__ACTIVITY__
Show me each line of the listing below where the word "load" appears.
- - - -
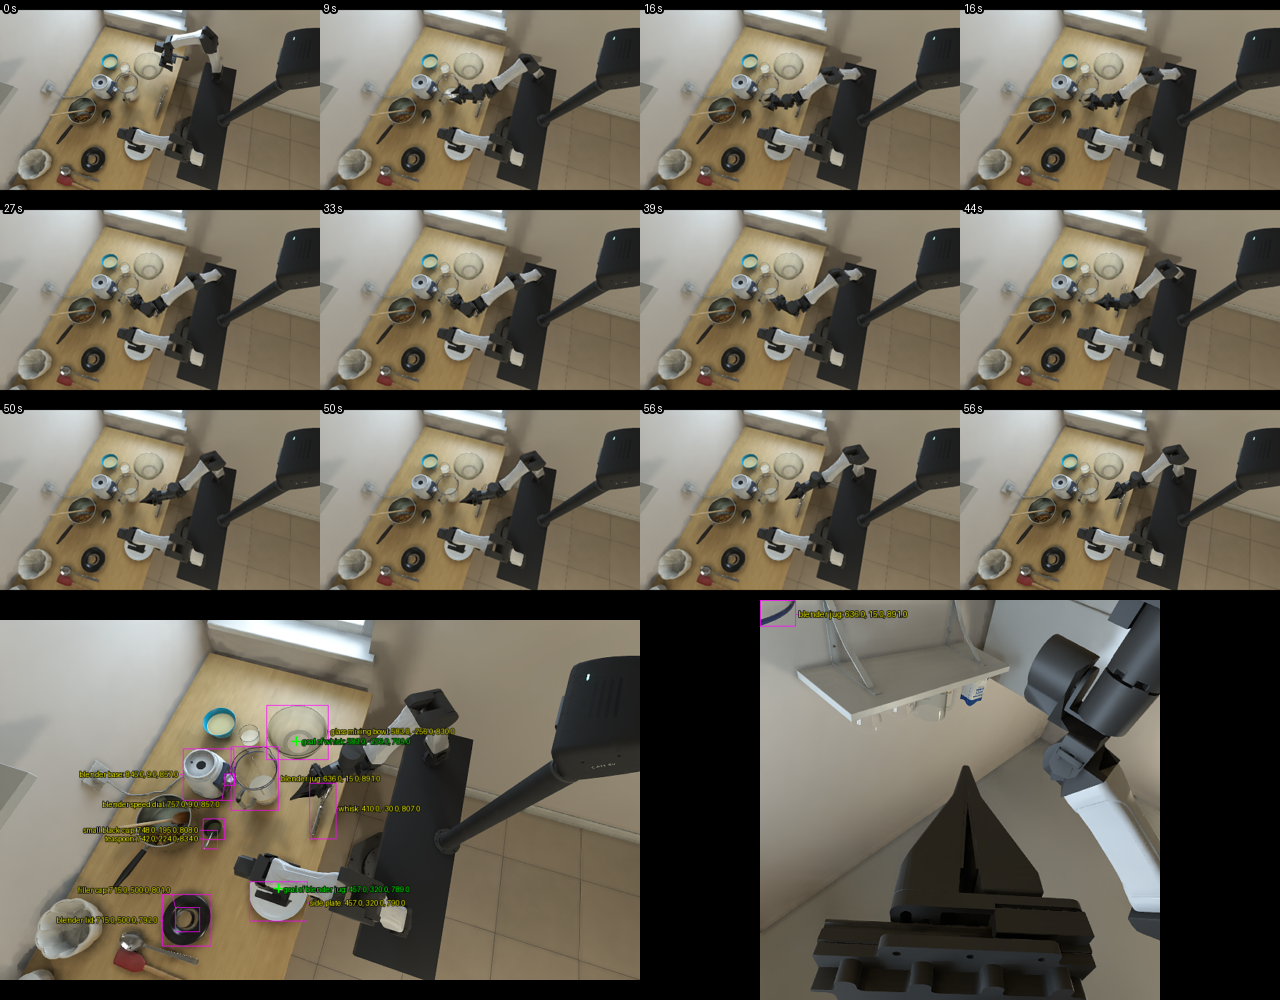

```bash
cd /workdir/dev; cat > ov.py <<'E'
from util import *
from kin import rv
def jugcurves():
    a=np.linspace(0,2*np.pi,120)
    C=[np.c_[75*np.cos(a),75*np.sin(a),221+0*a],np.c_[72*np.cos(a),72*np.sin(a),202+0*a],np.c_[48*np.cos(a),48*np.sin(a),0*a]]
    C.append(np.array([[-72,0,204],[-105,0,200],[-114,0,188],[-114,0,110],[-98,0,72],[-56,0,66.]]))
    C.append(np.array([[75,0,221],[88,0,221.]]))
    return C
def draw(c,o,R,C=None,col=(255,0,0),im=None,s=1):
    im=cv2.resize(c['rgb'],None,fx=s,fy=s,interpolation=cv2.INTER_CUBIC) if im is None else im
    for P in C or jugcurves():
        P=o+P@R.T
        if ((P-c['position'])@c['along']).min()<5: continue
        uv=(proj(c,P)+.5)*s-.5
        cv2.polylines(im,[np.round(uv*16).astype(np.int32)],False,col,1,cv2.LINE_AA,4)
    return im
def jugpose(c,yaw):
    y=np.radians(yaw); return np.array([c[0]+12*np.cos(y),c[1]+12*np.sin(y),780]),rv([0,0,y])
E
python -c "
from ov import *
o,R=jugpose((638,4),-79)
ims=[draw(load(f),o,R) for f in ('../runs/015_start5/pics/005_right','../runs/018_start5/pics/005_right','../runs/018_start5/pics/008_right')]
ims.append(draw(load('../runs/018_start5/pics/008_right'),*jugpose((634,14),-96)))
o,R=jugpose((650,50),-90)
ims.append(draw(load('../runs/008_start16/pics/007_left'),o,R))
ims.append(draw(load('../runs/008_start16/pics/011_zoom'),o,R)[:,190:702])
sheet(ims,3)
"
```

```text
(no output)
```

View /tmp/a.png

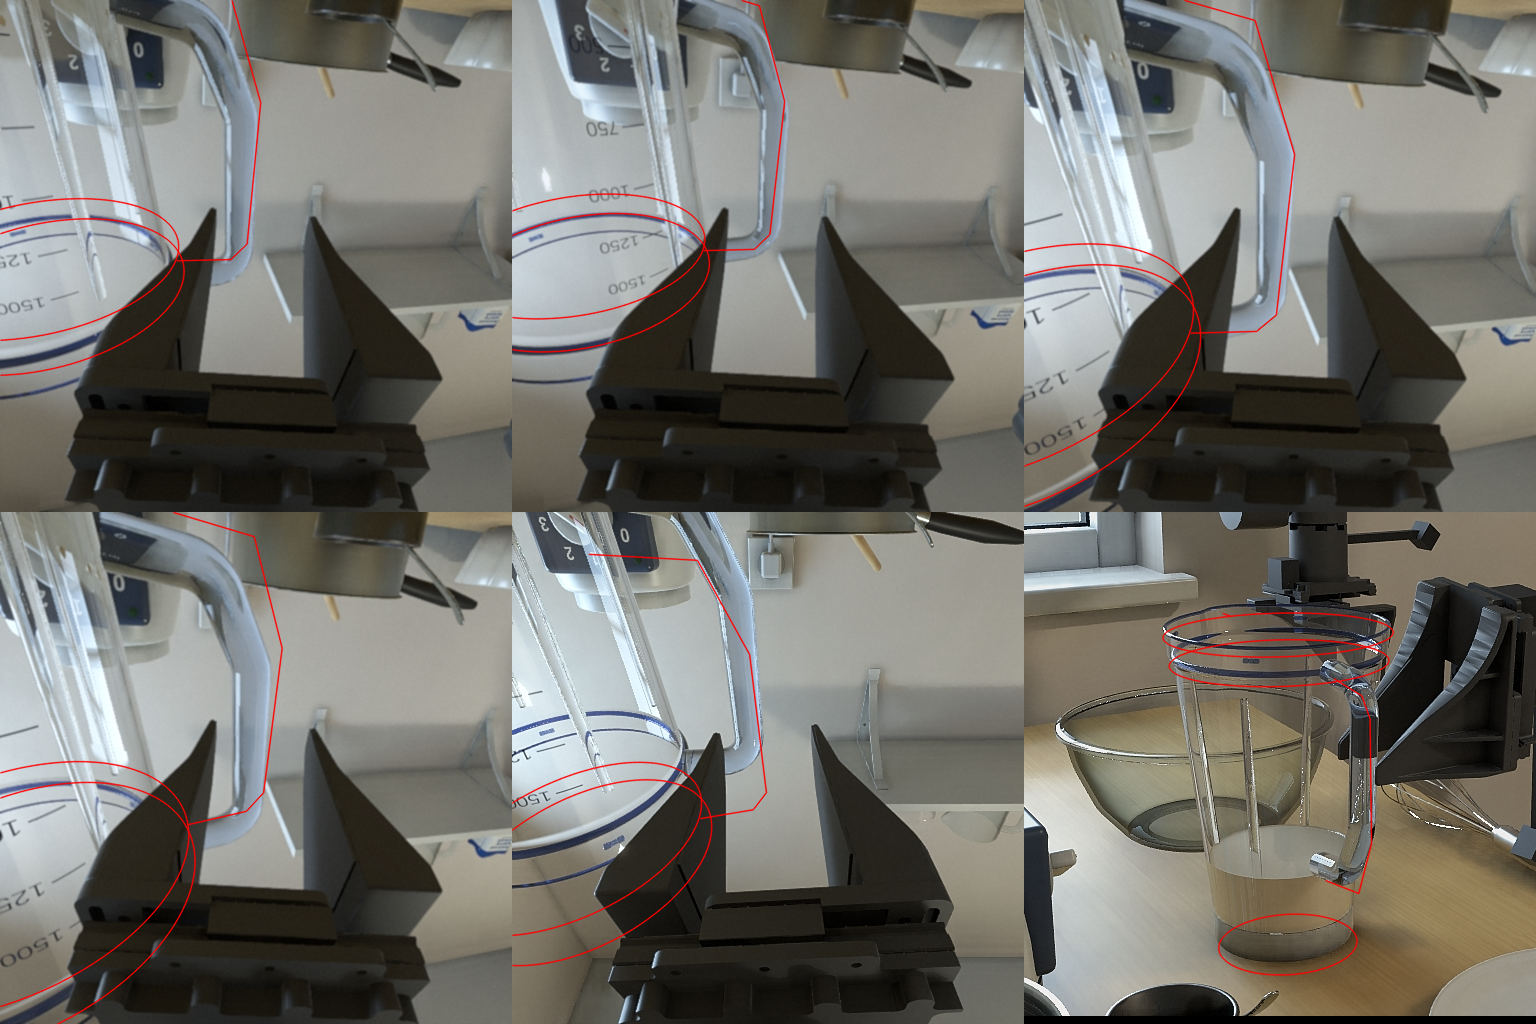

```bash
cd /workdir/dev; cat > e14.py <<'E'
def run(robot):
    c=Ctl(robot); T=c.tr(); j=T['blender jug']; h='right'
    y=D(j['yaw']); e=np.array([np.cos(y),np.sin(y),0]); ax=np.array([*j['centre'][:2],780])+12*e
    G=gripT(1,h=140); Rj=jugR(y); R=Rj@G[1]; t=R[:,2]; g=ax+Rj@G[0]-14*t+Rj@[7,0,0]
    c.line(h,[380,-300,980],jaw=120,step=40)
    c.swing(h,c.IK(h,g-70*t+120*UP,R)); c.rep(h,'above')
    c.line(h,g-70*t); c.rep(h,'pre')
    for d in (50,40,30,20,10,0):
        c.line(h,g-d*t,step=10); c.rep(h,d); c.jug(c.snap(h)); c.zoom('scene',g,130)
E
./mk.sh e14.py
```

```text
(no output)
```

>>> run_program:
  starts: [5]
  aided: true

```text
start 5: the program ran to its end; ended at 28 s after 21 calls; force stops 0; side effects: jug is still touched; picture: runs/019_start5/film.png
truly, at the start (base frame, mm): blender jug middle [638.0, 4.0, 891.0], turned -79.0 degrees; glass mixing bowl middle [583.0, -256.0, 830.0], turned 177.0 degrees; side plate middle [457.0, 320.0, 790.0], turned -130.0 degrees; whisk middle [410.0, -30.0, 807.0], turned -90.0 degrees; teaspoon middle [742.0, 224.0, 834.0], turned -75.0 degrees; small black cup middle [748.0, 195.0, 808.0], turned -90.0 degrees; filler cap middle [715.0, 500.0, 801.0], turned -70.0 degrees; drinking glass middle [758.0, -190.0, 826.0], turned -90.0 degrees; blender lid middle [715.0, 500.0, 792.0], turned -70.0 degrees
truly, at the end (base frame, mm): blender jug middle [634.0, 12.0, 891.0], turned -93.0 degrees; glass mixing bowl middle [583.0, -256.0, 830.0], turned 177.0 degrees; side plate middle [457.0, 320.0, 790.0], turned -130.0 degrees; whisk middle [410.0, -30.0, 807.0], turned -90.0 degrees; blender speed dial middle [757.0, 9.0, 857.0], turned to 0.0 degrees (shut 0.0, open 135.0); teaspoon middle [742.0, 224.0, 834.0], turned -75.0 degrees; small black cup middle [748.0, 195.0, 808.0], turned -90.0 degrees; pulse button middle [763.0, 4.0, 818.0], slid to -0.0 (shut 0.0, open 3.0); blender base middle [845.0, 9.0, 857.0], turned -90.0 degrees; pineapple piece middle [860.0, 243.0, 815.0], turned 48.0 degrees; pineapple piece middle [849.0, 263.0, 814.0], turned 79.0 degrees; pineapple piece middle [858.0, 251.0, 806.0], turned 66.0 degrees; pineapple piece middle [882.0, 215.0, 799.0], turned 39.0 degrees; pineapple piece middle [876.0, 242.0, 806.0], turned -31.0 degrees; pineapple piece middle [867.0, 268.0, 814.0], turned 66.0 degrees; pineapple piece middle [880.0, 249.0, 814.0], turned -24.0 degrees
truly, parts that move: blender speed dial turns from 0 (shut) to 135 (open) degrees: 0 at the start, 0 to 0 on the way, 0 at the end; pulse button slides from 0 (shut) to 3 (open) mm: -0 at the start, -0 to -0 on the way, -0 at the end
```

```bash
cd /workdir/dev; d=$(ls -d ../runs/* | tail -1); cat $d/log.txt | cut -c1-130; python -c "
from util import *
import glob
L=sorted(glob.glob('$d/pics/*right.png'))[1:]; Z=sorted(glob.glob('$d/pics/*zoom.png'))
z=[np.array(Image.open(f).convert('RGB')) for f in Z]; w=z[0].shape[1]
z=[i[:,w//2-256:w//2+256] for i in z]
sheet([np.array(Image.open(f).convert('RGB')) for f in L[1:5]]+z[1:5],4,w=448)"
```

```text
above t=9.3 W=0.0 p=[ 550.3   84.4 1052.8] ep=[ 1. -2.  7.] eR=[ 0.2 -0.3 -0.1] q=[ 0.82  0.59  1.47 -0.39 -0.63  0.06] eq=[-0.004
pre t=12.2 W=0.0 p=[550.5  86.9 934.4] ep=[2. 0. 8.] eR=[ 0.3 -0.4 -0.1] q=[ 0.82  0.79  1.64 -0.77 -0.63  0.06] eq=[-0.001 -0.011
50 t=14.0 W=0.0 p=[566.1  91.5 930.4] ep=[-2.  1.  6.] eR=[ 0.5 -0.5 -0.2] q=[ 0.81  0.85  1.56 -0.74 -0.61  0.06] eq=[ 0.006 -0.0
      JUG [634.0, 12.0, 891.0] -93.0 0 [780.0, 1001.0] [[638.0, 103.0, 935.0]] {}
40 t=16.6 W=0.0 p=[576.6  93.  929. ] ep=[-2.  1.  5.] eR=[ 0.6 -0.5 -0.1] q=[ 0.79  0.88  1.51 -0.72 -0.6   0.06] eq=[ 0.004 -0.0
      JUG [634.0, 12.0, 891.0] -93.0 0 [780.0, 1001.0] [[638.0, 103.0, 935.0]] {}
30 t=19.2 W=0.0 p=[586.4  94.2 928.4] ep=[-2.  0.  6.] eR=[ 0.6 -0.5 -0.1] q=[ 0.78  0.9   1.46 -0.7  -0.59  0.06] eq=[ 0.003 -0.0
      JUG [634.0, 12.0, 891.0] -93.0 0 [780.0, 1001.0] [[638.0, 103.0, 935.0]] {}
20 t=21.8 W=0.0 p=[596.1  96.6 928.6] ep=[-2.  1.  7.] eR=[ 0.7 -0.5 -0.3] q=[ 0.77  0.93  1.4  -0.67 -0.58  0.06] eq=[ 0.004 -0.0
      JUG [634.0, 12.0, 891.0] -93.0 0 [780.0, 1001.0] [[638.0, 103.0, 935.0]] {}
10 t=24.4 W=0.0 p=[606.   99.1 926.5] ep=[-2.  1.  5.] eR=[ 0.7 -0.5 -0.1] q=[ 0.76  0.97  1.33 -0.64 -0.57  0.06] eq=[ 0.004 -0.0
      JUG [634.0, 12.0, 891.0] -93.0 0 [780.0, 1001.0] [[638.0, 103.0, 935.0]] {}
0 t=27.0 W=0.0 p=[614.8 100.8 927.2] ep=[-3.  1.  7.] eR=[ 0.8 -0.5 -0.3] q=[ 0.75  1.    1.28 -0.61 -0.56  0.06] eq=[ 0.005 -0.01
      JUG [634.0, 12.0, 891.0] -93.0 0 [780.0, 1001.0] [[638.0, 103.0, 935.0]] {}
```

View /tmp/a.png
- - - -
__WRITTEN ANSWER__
ims=[draw(load(f),o,R) for f in ('../runs/015_start5/pics/005_right','../runs/018_start5/pics/005_right','../runs/018_start5/pics/008_right')]
ims.append(draw(load('../runs/018_start5/pics/008_right'),*jugpose((634,14),-96)))
ims.append(draw(load('../runs/008_start16/pics/007_left'),o,R))
ims.append(draw(load('../runs/008_start16/pics/011_zoom'),o,R)[:,190:702])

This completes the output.